Women held just over 14 percent of executive officer positions at Fortune 500 companies this year and 16.6 percent of board seats at the same. Adding insult to injury, an even smaller percent of those female executive officers are counted among the highest earners—less than 8 percent of the top earner positions were held by women. Meanwhile, a full quarter of these companies simply had no women executive officers at all and one-tenth had no women directors on their boards. […]

Did this year represent a step forward? Not even close. Women’s share of these positions went up by a mere half of a percentage point or less last year. Even worse, 2012 was the seventh consecutive year in which we haven’t seen any growth in board seats and the third year of stagnation in the C-suite.

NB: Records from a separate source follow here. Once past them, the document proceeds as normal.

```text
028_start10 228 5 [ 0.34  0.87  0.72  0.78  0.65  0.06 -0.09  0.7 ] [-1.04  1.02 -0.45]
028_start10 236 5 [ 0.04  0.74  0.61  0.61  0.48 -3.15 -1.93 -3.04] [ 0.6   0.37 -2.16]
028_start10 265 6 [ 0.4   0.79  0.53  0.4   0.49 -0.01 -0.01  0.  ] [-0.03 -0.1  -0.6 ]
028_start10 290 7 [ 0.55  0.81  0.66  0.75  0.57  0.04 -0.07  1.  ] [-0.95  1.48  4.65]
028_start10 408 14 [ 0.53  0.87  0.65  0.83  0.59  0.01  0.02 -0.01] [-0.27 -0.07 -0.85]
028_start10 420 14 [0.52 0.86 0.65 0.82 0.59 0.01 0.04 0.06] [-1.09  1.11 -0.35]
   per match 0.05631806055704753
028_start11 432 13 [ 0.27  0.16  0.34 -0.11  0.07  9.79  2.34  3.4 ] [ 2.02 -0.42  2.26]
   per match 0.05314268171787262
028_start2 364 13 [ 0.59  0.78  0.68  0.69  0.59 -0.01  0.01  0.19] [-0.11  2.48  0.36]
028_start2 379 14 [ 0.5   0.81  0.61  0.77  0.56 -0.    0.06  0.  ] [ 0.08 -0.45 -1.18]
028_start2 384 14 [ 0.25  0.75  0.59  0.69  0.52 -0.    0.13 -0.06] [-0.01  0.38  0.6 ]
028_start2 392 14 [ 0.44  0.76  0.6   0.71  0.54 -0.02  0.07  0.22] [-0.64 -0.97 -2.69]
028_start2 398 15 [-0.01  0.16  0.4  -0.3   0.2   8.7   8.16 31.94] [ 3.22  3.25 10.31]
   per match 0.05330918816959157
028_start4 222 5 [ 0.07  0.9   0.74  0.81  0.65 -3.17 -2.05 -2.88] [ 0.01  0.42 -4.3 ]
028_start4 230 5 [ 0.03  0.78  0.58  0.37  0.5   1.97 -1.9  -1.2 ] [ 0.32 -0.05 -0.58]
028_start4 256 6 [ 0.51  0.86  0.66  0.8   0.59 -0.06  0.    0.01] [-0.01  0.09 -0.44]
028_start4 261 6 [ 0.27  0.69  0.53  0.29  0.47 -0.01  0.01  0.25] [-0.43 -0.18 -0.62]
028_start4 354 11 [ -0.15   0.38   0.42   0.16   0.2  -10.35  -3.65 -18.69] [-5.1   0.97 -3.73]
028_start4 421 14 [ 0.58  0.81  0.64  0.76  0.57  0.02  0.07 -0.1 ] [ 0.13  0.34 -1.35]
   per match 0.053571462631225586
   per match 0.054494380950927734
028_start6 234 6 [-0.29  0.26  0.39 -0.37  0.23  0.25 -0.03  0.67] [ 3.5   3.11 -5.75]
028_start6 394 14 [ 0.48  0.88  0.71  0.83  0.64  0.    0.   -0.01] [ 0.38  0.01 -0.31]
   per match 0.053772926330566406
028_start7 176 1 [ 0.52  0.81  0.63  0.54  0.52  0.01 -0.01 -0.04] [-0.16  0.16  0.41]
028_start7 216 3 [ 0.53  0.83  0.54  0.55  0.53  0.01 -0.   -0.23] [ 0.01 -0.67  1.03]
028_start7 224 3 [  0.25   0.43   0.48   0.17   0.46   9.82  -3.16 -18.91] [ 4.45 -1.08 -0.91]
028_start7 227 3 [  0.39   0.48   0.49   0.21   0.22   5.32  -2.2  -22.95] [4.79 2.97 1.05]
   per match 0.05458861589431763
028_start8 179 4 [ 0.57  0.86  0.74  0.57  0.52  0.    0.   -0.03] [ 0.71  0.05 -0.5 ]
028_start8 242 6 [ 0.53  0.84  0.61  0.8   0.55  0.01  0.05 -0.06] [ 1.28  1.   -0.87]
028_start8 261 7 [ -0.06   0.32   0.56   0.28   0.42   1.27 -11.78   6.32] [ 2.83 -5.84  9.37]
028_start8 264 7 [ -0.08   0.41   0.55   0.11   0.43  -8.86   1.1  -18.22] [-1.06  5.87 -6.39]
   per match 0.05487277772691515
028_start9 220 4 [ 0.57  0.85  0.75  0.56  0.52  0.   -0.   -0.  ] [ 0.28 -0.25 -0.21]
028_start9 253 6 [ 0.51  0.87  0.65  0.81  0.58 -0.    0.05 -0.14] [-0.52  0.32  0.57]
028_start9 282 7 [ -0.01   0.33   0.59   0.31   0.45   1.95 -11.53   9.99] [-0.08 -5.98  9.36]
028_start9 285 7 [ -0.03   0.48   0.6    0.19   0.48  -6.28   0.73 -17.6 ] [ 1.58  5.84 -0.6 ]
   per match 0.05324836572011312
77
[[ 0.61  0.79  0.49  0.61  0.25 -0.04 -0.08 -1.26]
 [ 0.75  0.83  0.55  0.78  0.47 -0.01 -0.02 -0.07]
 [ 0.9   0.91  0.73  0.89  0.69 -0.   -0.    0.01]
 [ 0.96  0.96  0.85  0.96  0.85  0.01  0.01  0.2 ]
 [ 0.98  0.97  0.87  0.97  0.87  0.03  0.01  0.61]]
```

Overall, more than one-third of companies have no women on their board of directors. But economic evidence shows that keeping women out of the board room is a mistake. According to work by the Credit Suisse Research Institute, “companies with at least one woman on the board would have outperformed in terms of share price performance, those with no women on the board over the course of the past six years.”

This post was originally posted on Think Progress on December 11, 2012. Reprinted with Permission.

About the Author:  Pat Garofalo is the Economic Policy Editor for ThinkProgress.org at the Center for American Progress Action Fund. Pat’s work has also appeared in The Nation, U.S. News & World Report, The Guardian, the Washington Examiner, and In These Times. He has been a guest on MSNBC and Al-Jazeera television, as well as many radio shows. Pat graduated from Brandeis University, where he was the editor-in-chief of The Brandeis Hoot, Brandeis’ community newspaper, and worked for the International Center for Ethics, Justice, and Public Life.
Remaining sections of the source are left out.